Browsing through the horror catalogue of the NY Public Library, I came upon a recent DVD starring le Zane (oooh, that’s good) and Stephen Baldwin (oooh, that’s bad), featuring crop circles (hmm, that might be good) that "unleash unfathomable terror" upon a “close-knit group” (I’ll stop reading the back of the box now). The description is lacking, but let’s face it: there’s no way I’m turning down a Billy Zane vs. aliens flick, especially in these dark ages where such a vehicle seems so inexplicably hard to find.


If IMDB is to be trusted, Silent Warnings was filmed in under twelve days, so I can't be too hard on it. C'mon. It takes more time to celebrate Kwanza or grease Zane into his Phantom costume. I'll tread lightly on this little Belgium-filmed thriller, which comes close to creating genuine suspense before terribly rendered Nintendo 64 quality CGI chokes up the final act.


Quick Plot: We open with PC Baldwin (post-Christian) given far too much free reign to improvise a one-man survivalist video diary as an unseen menace attacks his farmhouse. It's amazing how badly this former addict plays a man taking a few drinks, but at least he seems to be having a good time firing a shotgun and chatting up an almost Onibaba-esque scarecrow (that movie really did stay with me, eh?). It’s the kind of performance that makes Will Smith’s meet-cute mannequin scene of I Am Legend look Oscar worthy.

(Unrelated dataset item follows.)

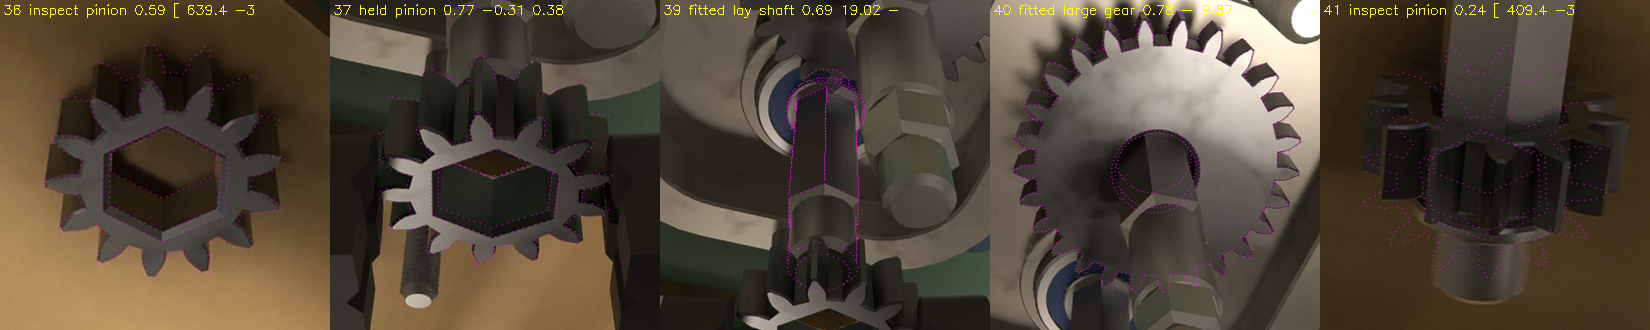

Minor Spoiler: Despite being blown up before the title, Baldwin maintains top billing in the credits, possibly to keep his devoted fans watching or more likely to make the rest of us frightened that his hamminess will return (this was in the horror section, after all). Thankfully, the film moves on to introduce a better/saner young cast as they make their way to renovate the late Baldwin’s abandoned home. Boring mini melodramas follow as Shyamalanian crop circles pop up in the surrounding cornfields. Sheriff Billy Zane (seemingly sleeping off a major hangover for most of filming) offers little help but lots of cool as tension builds in and around the house over a week and a half.




Yes, a week and a half. I know this because the movie insists on title cards that tell you the days of the week. This makes sense for a movie like The Shining, where the progression of time is key, but in Silent Warnings, showing us that it’s Wednesday just serves as a reminder that nothing happened on Tuesday and Lost is on tonight.


The young actors work hard, and while their characters are fairly forgettable, the effort is admirable. There’s the mysterious girl who has never seen a cow (but is not an alien), the black guy who makes wise cracks, the jock to add aggression, his psychic girlfriend to get naked, and a blonde suffering from a severely elongated torso that renders every one of her tops to stop about four inches above her waist (or maybe the budget didn't allow for adult sized clothing; it’s unclear). A.J. Buckley has a nice presence as Layne, the thoughtful group leader and cousin to the late Baldwin's wacked out farmer. There's far too much downtime, but I'll give director Christian McIntire credit for creating non-obnoxious young characters who don't make me want to invite Jason Voorhees over for a stereotype scavenger hunt.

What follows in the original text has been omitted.